CVE-2026-3973: Tenda W3 ルーターにおけるスタックベースのバッファオーバーフローの脆弱性について

March 12, 2026 ·

概要

Tenda W3 1.0.0.3(2204) ルーターにおいて、スタックベースのバッファオーバーフローの脆弱性(CVE-2026-3973)が発見されました。

この脆弱性は、/goform/setAutoPing ファイル内の formSetAutoPing 関数が、POSTパラメータ ping1 または ping2 の処理を不適切に行うことに起因するとされています。

攻撃者は、細工されたリクエストを送信することで、リモートからこの脆弱性を悪用し、サービス拒否や任意のコード実行を引き起こす可能性があります。

本脆弱性のエクスプロイトコードは既に公開されており、悪用される危険性が高まっていると報告されています。

影響範囲

  • 影響を受ける製品: Tenda W3 ルーター
  • 影響を受けるバージョン: 1.0.0.3(2204)
  • 影響を受けるコンポーネント: /goform/setAutoPingformSetAutoPing 関数における POST Parameter Handler

想定される影響

攻撃者がリモートから細工されたリクエストを送信することで、以下の影響が発生する可能性があります。

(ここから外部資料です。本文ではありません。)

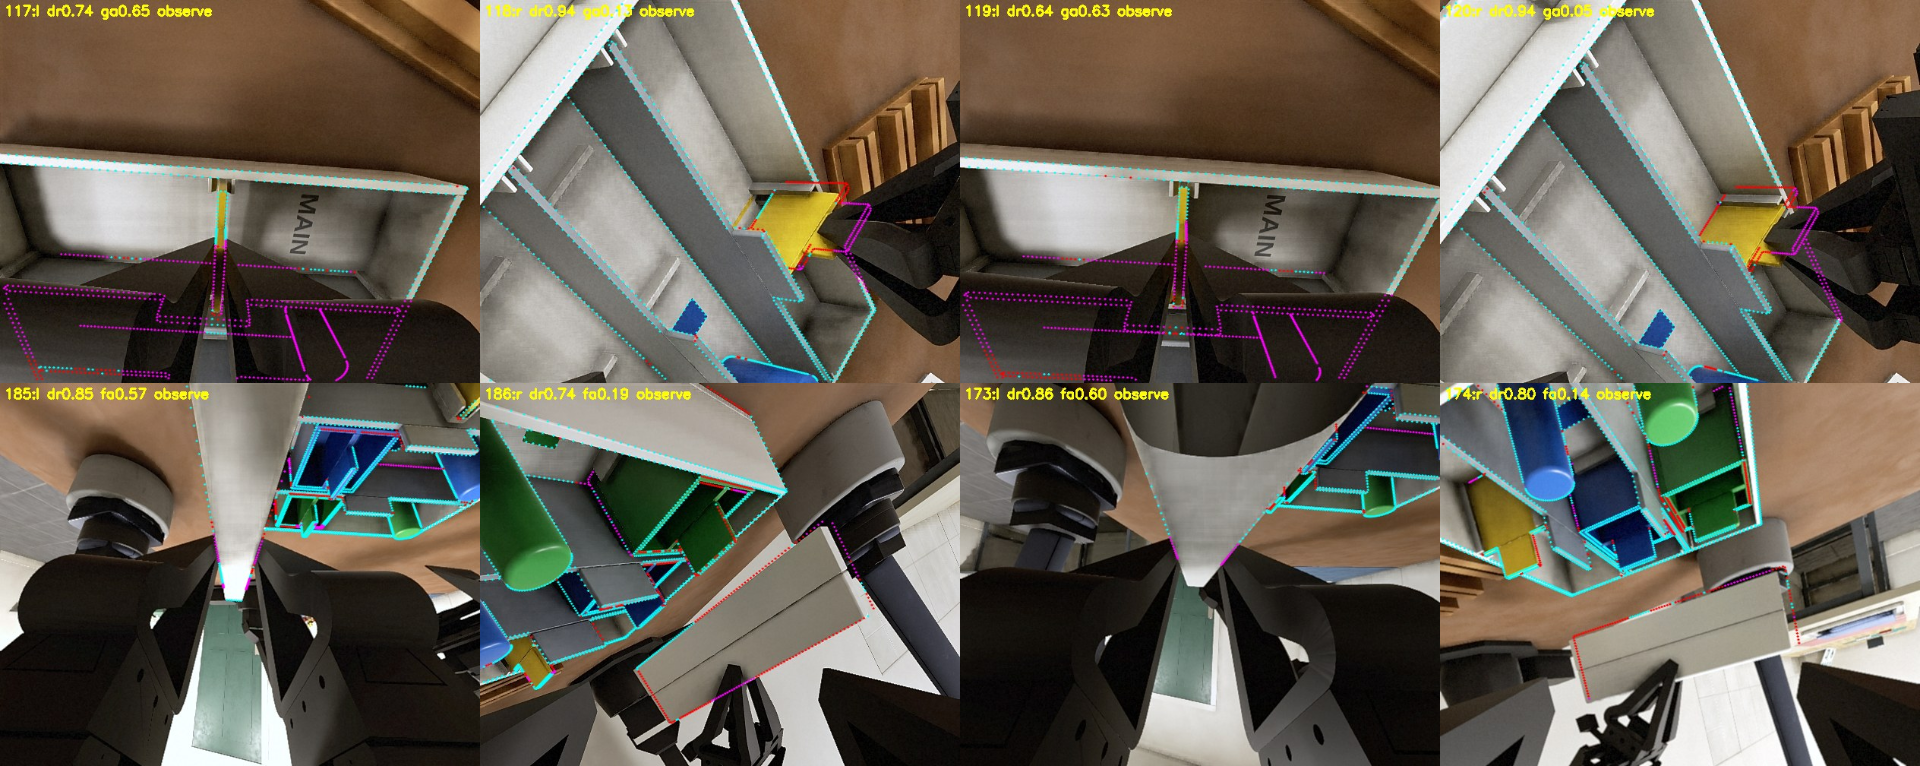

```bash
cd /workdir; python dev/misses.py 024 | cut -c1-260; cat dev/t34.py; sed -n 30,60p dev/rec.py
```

  • サービス拒否 (DoS): ルーターがクラッシュし、ネットワークサービスが停止する可能性があります。これにより、インターネット接続の喪失など、業務に支障をきたす恐れがあります。
  • 任意のコード実行: 最悪の場合、攻撃者によってルーター上で任意のコードが実行され、デバイスの完全な制御を奪われる可能性があります。これにより、ネットワーク内部への侵入、情報窃取、マルウェアの拡散など、より深刻な被害につながる恐れがあります。

攻撃成立条件・悪用状況

  • 攻撃成立条件:
    • 攻撃者は、影響を受けるTenda W3ルーターに対して、ネットワーク経由でアクセスできる必要があります。
    • 特定のPOSTパラメータ(ping1またはping2)に、過度に長い文字列などの細工されたデータを送信することで、スタックベースのバッファオーバーフローを誘発すると考えられています。
  • 悪用状況:
    • 本脆弱性のエクスプロイトコードは既に公開されており、攻撃者が容易に悪用できる状態にあると報告されています。
    • 公開されたエクスプロイトは、主にサービス拒否(DoS)を引き起こすことを目的としている可能性がありますが、任意のコード実行に繋がる可能性も指摘されています。

推奨対策

優先度:高

  • ファームウェアのアップデート: Tenda社から提供される最新のファームウェアに、速やかにアップデートしてください。ベンダーからの公式な修正パッチが最優先の対策となります。

優先度:中

  • ネットワークセグメンテーション: 重要なシステムやデータが存在するネットワークと、ルーターが配置されているネットワークを分離し、攻撃の影響範囲を限定することを検討してください。

優先度:低

  • 不要なポートの閉鎖: ルーターの管理インターフェースや、外部からアクセスする必要のないポートは閉鎖し、攻撃対象領域を最小限に抑えてください。

一時的な緩和策

アクセス制限の強化

  • ルーターの管理インターフェースへのアクセスを、信頼できる特定のIPアドレスからのみに制限することを検討してください。これにより、外部からの不正なアクセス試行を減少させることができます。
  • 可能であれば、ルーターの管理インターフェースをインターネットに直接公開しない設定にしてください。

確認方法

現在使用しているTenda W3ルーターのファームウェアバージョンを確認し、影響を受けるバージョン(1.0.0.3(2204))に該当するかどうかを確認してください。

ファームウェアのバージョンは、通常、ルーターの管理画面にログインすることで確認できます。